What Should You Do If Your Penile Frenulum Tear Is Good Or Bad?
If your penile frenulum tears are not harmful, then it is better to wait until they heal up before having sexual activity. It may take several weeks or months for them to fully recover. When they do start healing up, you will have full sensation again. However if your frenulum tears are painful, then you need to seek medical attention immediately so that treatment can be started right away.
How To Treat A Frenulum Tear?
You can try to keep the area clean and dry. You can apply ice packs on the affected part of your body. You can use a warm compress. You could also wear compression stockings to reduce swelling. If you experience pain when urinating, then you should change your underwear and socks every time you go out of the house.
When Should I Seek Medical Attention For My Penile Frenulum Tear?
It depends on how severe the damage is. If your frenulum tear is minor, then you don’t need to seek medical attention immediately. It might even heal itself over time. But if the damage is very extensive, then you should get it checked out by a doctor ASAP because it could lead to complications like infection and bleeding problems later on.
The Best Treatment Option For A Frenulum Tear?
The most common treatment options for a frenulum tear include:
Antibiotics: your doctor will prescribe you with an antibiotic to fight off any infection that may have occurred as a result of the injury.
Surgery: this is only necessary if the frenulum tear is very extensive. The surgeon will stitch up the cut to ensure that the skin edges are brought together. This should promote healing.
Natural healing: if the injury is minor, your doctor may suggest that you allow your body to heal itself over time. This might take several weeks or even months.
What Is A Frenulum Breve?
A frenulum breve refers to a short frenulum. The tongue, like the rest of the body, has a natural separation between the skin and the muscle within (known as a raphe). A frenulum breve occurs when the raphe is particularly short, which can cause an excessive pulling of the tongue causing discomfort or pain. It can also restrict movement of the tongue.
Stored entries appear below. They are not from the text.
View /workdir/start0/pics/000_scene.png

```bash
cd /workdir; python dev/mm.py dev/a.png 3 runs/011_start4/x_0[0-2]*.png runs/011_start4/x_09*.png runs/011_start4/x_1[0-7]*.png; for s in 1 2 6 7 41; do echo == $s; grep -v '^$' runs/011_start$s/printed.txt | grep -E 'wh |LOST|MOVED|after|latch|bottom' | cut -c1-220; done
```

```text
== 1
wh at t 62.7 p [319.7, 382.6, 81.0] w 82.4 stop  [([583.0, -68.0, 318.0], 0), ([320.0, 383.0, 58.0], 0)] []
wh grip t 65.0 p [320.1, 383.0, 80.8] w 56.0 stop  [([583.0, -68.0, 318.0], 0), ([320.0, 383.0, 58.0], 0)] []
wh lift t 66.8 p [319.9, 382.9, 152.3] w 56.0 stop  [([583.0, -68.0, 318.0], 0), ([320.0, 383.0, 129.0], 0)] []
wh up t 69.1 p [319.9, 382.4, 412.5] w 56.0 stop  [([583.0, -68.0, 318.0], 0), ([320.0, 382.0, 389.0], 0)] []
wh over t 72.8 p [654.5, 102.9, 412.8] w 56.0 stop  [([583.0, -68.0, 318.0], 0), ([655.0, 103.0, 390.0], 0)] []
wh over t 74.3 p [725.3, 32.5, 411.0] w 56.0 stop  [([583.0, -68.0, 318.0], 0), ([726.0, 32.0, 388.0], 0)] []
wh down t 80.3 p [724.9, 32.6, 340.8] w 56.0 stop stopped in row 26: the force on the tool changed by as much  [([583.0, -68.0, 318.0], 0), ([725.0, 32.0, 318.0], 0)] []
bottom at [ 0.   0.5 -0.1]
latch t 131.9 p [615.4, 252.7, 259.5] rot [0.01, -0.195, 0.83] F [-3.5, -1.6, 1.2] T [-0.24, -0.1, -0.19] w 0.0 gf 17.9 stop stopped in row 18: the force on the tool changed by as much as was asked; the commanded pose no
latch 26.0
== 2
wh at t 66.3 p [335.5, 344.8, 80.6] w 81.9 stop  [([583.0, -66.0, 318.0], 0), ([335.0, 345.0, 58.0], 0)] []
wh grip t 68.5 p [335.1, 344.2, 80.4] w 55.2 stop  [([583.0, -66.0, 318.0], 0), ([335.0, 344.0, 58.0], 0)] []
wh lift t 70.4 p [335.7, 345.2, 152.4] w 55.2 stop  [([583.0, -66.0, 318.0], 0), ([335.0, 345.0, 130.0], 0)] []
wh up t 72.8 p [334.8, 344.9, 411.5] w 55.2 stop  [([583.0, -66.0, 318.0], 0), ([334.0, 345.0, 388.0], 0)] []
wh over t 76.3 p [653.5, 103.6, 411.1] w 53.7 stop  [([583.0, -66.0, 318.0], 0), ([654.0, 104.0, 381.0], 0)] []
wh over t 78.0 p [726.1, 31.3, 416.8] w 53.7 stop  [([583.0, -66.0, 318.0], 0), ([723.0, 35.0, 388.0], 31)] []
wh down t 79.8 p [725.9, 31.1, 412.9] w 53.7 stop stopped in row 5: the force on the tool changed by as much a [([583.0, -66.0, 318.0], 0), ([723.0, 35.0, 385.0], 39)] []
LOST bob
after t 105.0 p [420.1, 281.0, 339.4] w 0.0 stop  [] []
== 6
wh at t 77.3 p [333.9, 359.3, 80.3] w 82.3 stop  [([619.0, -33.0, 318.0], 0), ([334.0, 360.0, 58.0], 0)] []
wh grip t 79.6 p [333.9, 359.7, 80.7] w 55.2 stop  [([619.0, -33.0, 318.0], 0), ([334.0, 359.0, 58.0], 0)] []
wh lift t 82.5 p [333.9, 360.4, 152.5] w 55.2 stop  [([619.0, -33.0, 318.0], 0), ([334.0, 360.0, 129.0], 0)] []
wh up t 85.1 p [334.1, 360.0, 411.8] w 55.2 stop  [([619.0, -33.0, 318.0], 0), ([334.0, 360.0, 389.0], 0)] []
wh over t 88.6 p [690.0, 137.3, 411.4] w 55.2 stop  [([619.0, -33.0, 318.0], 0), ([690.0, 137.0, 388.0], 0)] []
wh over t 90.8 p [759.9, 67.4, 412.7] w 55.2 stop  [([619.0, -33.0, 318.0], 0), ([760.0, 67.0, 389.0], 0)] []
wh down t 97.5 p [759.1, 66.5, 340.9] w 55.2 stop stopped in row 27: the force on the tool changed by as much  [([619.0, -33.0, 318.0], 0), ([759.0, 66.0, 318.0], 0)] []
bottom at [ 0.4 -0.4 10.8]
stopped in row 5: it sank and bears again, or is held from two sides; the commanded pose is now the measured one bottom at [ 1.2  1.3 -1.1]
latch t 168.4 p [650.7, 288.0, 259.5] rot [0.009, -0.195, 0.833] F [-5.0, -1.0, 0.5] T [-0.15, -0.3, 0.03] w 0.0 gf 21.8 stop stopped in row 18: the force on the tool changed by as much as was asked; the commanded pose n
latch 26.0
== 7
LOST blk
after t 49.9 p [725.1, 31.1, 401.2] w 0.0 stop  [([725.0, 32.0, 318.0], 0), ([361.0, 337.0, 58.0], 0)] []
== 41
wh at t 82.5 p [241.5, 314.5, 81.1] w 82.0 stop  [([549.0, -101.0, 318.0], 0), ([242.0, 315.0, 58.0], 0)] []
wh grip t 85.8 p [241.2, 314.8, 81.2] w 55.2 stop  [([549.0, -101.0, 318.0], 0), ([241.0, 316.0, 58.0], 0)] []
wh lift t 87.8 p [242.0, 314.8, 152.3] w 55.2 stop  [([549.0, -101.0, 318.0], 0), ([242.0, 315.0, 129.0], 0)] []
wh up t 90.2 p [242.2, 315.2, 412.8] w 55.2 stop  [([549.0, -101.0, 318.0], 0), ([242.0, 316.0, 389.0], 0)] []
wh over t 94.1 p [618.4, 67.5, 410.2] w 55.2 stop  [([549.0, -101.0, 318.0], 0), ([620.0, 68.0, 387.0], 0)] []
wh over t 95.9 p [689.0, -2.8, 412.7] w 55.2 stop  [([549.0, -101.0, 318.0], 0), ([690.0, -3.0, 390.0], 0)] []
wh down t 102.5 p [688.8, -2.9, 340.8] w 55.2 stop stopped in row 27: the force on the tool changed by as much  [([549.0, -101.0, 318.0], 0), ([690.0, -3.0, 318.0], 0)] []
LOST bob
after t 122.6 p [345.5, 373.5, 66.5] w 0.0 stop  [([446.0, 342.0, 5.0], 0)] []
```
Frenulum breves are more common in men as the male frenulum develops from the raphe, while females develop from a fold in the skin (like the clitoral hood).
How Common Are Frenulum Breves?
The prevalence of frenulum breves in adults is unknown. It is thought to be more common in young males, but this is not known for sure.
What Are The Symptoms Of A Frenulum Breve?
The symptoms of a frenulum breve can vary from person to person and also depend upon how short the frenulum is. The most common symptom is an indent in the tongue just past the tip (apex) which can be felt by touching the tip of the tongue to the roof of the mouth. The indent should be smooth and even, but in people with frenulum breves it will be uneven and feel like a small bump.
Less commonly there may be problems with speech, as some people may find it hard to pronounce certain sounds correctly (like the letter “z”), or have a lisp. Other problems may include an inability to perform certain movements of the tongue such as rolling it or flicking it.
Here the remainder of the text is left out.